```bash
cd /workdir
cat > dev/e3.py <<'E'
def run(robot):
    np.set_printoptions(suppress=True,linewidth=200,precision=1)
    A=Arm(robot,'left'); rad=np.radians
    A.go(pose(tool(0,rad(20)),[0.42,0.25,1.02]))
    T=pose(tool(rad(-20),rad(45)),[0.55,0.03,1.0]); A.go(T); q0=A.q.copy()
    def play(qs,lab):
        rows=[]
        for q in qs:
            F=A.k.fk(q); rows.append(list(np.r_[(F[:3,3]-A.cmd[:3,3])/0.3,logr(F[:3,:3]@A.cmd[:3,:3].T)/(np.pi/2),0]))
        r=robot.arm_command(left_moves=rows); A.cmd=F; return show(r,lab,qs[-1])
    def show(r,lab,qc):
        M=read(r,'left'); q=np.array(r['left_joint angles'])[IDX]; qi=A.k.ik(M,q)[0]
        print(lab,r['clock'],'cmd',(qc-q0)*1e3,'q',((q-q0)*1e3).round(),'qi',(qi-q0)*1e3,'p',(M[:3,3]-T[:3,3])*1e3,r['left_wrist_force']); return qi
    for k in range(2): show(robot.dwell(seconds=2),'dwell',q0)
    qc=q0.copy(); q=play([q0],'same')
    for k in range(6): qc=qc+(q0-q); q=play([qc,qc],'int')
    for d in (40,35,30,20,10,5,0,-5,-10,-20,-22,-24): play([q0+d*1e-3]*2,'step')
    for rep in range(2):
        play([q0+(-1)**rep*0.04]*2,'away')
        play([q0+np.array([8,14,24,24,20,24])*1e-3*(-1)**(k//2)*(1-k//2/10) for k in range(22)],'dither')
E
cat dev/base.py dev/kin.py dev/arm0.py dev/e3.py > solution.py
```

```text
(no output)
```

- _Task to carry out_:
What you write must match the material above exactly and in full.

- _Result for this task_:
```bash
cd /workdir
cat > dev/e3.py <<'E'
def run(robot):
    np.set_printoptions(suppress=True,linewidth=200,precision=1)
    A=Arm(robot,'left'); rad=np.radians
    A.go(pose(tool(0,rad(20)),[0.42,0.25,1.02]))
    T=pose(tool(rad(-20),rad(45)),[0.55,0.03,1.0]); A.go(T); q0=A.q.copy()
    def play(qs,lab):
        rows=[]
        for q in qs:
            F=A.k.fk(q); rows.append(list(np.r_[(F[:3,3]-A.cmd[:3,3])/0.3,logr(F[:3,:3]@A.cmd[:3,:3].T)/(np.pi/2),0]))
        r=robot.arm_command(left_moves=rows); A.cmd=F; return show(r,lab,qs[-1])
    def show(r,lab,qc):
        M=read(r,'left'); q=np.array(r['left_joint angles'])[IDX]; qi=A.k.ik(M,q)[0]
        print(lab,r['clock'],'cmd',(qc-q0)*1e3,'q',((q-q0)*1e3).round(),'qi',(qi-q0)*1e3,'p',(M[:3,3]-T[:3,3])*1e3,r['left_wrist_force']); return qi
    for k in range(2): show(robot.dwell(seconds=2),'dwell',q0)
    qc=q0.copy(); q=play([q0],'same')
    for k in range(6): qc=qc+(q0-q); q=play([qc,qc],'int')
    for d in (40,35,30,20,10,5,0,-5,-10,-20,-22,-24): play([q0+d*1e-3]*2,'step')
    for rep in range(2):
        play([q0+(-1)**rep*0.04]*2,'away')
        play([q0+np.array([8,14,24,24,20,24])*1e-3*(-1)**(k//2)*(1-k//2/10) for k in range(22)],'dither')
E
cat dev/base.py dev/kin.py dev/arm0.py dev/e3.py > solution.py
```

```text
(no output)
```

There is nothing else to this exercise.